Two years on, “people are still dying,” says Brumadinho dam collapse victim

Without reparations, Vale’s victims fight against emotional ailments and fear not being alive when settlement is paid

January 27, 2021 by Brasil de Fato
Those affected speak of the ongoing effects of the disaster, two years on. Photo: MAB/Divulgação

The rupture of the Córrego do Feijão Dam in the town of Brumadinho in the state of Minas Gerais occurred two years ago on January 25th, 2019, yet according to one of the victims of the crime Joêlisia Feitosa, the population in the region continues to suffer serious impacts. According to the Feitosa surviving residents have yet to be paid reparations and have been deeply shaken by the crime. Today many struggle with depression, anxiety and suicide attempts.

“People continue to die daily. People who are not even part of the statistics, but who die of various diseases caused directly and indirectly by Vale’s crime, people who feel it in their skin, who die of depression, many attempts to take one’s own life and many diseases caused by sadness, people had their dignity shaken,” she says.

In addition to emotional problems, there is also a lack of natural resources: water and food became scarce in the region after the mining waste leaked. Joêlisia says she is afraid that families will not survive until a court settlement is handed down.

“Our fear is that there will be no recourse for our survival, our guarantee of having food on the table, daily, until the legal decision comes, so that we will be able to stay alive, stand up, stay in the fight. We don’t see much of an alternative but to continue this fight. Meanwhile, Vale is taking advantage of our vulnerabilities and is gaining ground. We cannot be discouraged in any way,” she declares.

Still no indemnity from Vale

Joêlisia Feitosa calls for the Justice department to respond to the families and for Vale to pay the indemnity stipulated by the State, to the tune of R$ 54 million. “We want the dignity that has been taken from us back. We don’t want alms, we don’t want pity. We want dignity and justice. And justice is only found through struggle and organization,” she affirms.

For Juan Pablo, a coordinator of the Movement of Those Affected by Dams (MAR), an international collective of people affected by mining enterprises, the attempts at individualized agreements that Vale has been making in order not to pay the entire indemnity amount, are aimed at perpetuating violations.

“The proposal for a global agreement that Vale is making is nothing more than a strategy to perpetuate their violations of human rights,” he says.

Juan regrets that the Brazilian courts are complicit with the company. “Vale is a criminal company. Today, with a heavy heart, we are thinking that it is not just Vale. It is the Judiciary, it is the State that is abetting Vale’s internal strategy,” he points out.

No drinking water

Joceli Andreoli, from the national coordination of the Movement of People Affected by Dams (MAB), also highlights the serious situation families are in. “The situation of the affected families is a very serious one, very critical at the moment. Many families are without drinking water, the water is contaminated, families are experiencing chaos in terms of agriculture and fishing. There are many families that depended on the Paraupeba River,” he details.

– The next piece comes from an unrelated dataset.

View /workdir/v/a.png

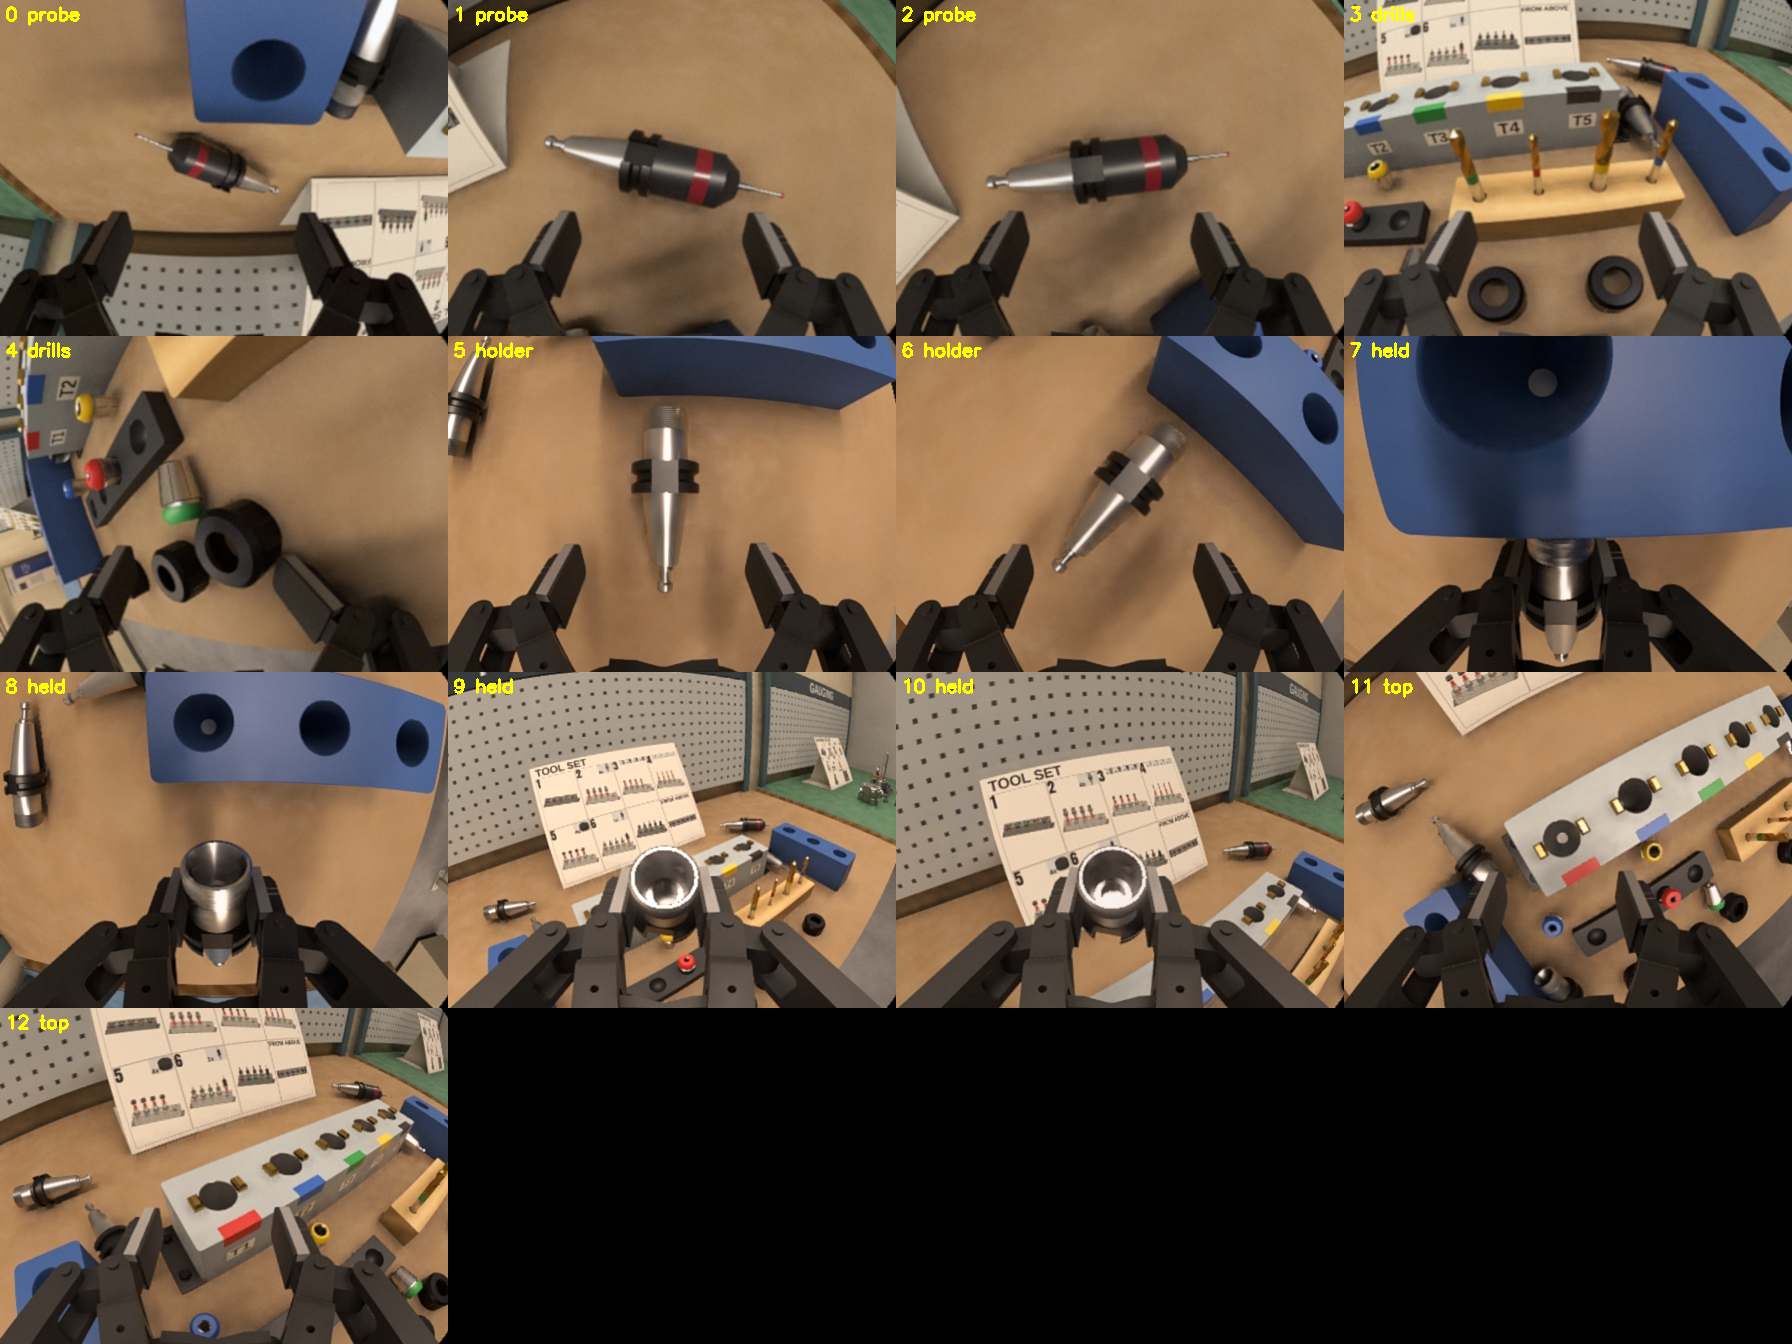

He says that he fears new crimes similar to those in Brumadinho and Mariana will occur. “We are very concerned, because in Brazil, not enough measures were taken to prevent new crimes from happening. The company goes unpunished, gets away with not fully repaying those affected and therefore, the poorest people foot the bill.”

What Vale says

In a press release, Vale claims to be “fully committed to repairing the affected and impacted communities.” According to the company, there is a “constructive dialogue with the Government of Minas Gerais and the institutions of Justice” for a possible agreement with the affected populations.

The company talks about “repairing the damage caused in a fair and agile way” and says it is prioritizing initiatives and resources for this purpose.

Regarding the agreements, the company says that it is “committed to indemnify, fairly and quickly all those impacted.” According to the company’s statement, more than R$ 2 billion in damages have already been paid through 3,800 agreements.

“Since the first hours after the rupture, two years ago, the company has taken care of the impacted families, providing assistance to restore their dignity, well-being and livelihoods. In addition to meeting the most immediate needs of the regions and people affected, we also work to deliver projects that promote lasting changes to recover communities and benefit the population effectively. Repairing the damage caused in a fair and agile manner is fundamental, and Vale has prioritized initiatives and resources for this purpose,” says the corporation.

For people affected psychologically and emotionally, the company says it offers a comprehensive assistance program. “To all indemnified people, the company also offers the Comprehensive Assistance Program for the Affected, which offers psychological support, financial education, tips for purchasing properties and for the resumption of agricultural production. This allows families to plan for the future in the face of new economic and socio-environmental conditions. More than 3 thousand people have already joined the program, which is voluntary and free.”

Finally, Vale denies that residents are lacking water. The company guarantees that it sends tanker trucks to the region daily. “There are 55 water trucks that travel, on average, a total of 11 thousand kilometers a day, bringing water to people and for the maintenance productive activities (animal feed and irrigation), in addition to the distribution of bales of mineral water for domestic use.”